Chris Buckley broke away from the National Review earlier this year (and is now on the Daily Beast instead).

There is a lot of this going on, as more and more people decide that they do not want to be associated with the fringe that has taken over the microphone.

Sorry, no. I see two parties, both of which are full of crooks and crazies of various ilks, and both of which act primarily out of either political self-interest, or else at the bidding of various moneyed interest groups. There’s no shortage of right-wing nutballs, but I see Cynthia McKinneys and Dennis Kucinich and other reality-deprived freaks on the left, not to mention blind partisan tools in the media and in office. Who has a proportionally-higher ratio of freaks and tools? I don’t give a damn. Both have plenty.

I identify and sympathize slightly more with the interest groups that own the Pubs than I do with the ones that own the Dems, and so I tend to vote that way when I have to pick between the two. When there’s a third party candidate I like, I vote that way. But when I’m holding my nose and picking a least-bad option, I’m gonna say so. I call it “voting my conscience.”

Frankly, when I see intelligent people insist that “ya gotta pick a side,” I feel depressed and ill.

Sorry, no. I see two parties:

One which is trying to do as good as it can. Sure, it’s got flaws, but dammit, it’s trying.

And the other which can apparently do no wrong, and when called on doing something wrong, points at the other party and says, “Look! LOOK! They did something similar, and you didn’t jump all over them! That makes you a total hypocrite! You’re not allowed to call my side on anything, because you’re not completely blameless! They’re just as bad as we are… and we didn’t do anything wrong, anyway! THEY did! They’re the reason everything bad happens!”

The problem is that the nutballs in the left are primarily on the fringe. They aren’t in power. On the right, though, you’ve got the craziness of Beck, Hannity, Limbaugh, Malkin, etc.,… and they’ve got nationwide voices.

Is the Left perfect? Aw, *Hell *no. But to compare the two sides and say that they’re equivalent is just silly.

I vote my conscience, as well. I don’t WANT to have to vote straight Democratic, but the Republicans’ actions over the past decade or two have driven me off. If the Right-Wing were to try to adhere to the LGF proposal, I’d vote for them once again.

I agree with SenorBeef on this. This kind of false equivalence is simply a cop-out or an attempt to distract. If you think there’s no meaningful difference, you’re not looking.

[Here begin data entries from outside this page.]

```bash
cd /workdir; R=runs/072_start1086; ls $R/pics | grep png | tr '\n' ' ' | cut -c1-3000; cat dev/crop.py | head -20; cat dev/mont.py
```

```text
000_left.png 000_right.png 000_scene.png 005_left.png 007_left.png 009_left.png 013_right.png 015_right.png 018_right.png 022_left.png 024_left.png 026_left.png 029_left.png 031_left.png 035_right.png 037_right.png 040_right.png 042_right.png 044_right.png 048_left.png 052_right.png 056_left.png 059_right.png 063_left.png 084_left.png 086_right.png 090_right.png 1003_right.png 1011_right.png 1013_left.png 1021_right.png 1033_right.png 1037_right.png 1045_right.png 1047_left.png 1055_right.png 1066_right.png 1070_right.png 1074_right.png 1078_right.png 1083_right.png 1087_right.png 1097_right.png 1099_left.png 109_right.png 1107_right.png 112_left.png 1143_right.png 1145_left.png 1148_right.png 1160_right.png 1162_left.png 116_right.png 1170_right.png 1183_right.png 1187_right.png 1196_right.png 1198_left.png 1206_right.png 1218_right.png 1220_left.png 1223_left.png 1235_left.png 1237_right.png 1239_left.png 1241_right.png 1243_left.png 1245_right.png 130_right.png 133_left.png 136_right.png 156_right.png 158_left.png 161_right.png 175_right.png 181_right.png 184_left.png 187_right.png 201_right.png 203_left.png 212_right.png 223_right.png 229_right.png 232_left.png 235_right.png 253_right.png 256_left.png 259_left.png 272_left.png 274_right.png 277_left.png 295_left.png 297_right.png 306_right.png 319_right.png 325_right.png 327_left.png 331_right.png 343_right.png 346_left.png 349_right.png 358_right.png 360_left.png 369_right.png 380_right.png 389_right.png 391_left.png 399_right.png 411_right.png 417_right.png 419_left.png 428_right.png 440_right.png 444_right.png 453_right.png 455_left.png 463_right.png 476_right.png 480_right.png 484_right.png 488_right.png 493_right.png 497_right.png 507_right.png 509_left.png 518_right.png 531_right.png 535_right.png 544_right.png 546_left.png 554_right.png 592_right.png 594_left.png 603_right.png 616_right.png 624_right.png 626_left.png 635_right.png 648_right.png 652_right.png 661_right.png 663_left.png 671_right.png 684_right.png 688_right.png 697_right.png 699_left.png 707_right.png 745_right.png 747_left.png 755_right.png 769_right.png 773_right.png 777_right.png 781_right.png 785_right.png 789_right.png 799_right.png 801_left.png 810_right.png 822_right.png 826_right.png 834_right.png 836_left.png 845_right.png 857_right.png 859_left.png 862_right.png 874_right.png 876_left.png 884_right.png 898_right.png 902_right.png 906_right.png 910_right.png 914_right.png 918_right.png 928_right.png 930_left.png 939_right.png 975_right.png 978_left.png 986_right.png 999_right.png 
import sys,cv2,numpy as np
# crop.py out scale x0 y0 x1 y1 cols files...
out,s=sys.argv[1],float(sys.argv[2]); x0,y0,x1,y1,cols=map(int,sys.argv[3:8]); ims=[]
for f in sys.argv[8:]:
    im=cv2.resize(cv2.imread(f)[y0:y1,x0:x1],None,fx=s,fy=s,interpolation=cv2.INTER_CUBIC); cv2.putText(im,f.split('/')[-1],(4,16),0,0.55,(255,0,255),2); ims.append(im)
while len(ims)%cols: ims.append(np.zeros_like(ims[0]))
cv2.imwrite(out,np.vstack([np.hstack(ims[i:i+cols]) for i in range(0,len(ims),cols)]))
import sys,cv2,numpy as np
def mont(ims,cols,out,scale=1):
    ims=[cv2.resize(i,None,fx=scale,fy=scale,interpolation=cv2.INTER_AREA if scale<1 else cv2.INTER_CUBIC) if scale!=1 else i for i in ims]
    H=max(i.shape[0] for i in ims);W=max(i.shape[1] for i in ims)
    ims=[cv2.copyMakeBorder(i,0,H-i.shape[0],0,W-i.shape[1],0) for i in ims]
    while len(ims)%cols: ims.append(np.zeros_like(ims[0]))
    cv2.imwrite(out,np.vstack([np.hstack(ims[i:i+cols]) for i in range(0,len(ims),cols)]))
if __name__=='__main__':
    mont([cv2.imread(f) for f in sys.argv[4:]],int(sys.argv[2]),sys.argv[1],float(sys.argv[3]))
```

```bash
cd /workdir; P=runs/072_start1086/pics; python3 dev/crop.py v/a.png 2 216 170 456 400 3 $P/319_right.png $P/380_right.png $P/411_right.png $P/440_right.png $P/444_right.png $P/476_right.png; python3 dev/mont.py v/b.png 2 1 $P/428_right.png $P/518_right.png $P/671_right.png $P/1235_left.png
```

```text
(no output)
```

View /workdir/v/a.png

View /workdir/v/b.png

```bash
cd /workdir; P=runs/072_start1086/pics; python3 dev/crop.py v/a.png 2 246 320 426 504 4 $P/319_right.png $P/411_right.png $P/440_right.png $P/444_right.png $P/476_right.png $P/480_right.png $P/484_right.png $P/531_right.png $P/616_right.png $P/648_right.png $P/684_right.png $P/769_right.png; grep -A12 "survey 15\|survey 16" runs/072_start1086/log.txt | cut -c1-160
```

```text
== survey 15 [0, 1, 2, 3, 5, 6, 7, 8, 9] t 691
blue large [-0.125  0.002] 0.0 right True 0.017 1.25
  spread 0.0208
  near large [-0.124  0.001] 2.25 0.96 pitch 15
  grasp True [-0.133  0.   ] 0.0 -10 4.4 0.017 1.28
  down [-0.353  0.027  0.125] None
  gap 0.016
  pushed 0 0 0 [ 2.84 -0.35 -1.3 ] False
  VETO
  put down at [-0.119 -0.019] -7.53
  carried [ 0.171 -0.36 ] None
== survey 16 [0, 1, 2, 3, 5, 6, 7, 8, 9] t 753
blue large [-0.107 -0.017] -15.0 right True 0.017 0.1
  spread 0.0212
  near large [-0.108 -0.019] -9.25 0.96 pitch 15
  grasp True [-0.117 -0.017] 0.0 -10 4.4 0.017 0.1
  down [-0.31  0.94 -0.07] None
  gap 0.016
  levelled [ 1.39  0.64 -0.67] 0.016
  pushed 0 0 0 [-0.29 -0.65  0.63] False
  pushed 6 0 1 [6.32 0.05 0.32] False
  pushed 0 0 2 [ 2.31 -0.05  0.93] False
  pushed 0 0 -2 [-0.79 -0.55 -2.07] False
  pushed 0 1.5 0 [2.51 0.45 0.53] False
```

But you have picked a side. I agree that you should vote your conscience, every single time. But there’s just no way that you conscientiously could evaluate the left and the right and conclude they are equivalent. You’ve got to vote your conscience, but you’ve got to be honest with yourself as well. My sense is you’ve picked a side, and you’ve picked it so fully and completely that it blinds you.

Need a link for that one, baby. :rolleyes:

I sympathize with this. Unless you’re a career politician, being loyal to a political party is really pretty fucking stupid, in my opinion. Political parties are in it for power first, the good of the country second, at best.

Don’t forget the “I’m so cool, I’m an independent. I think for myself. I’m not part of some party label. Sure, I vote for the same party 99% of the time, but that’s just a coincidence” people.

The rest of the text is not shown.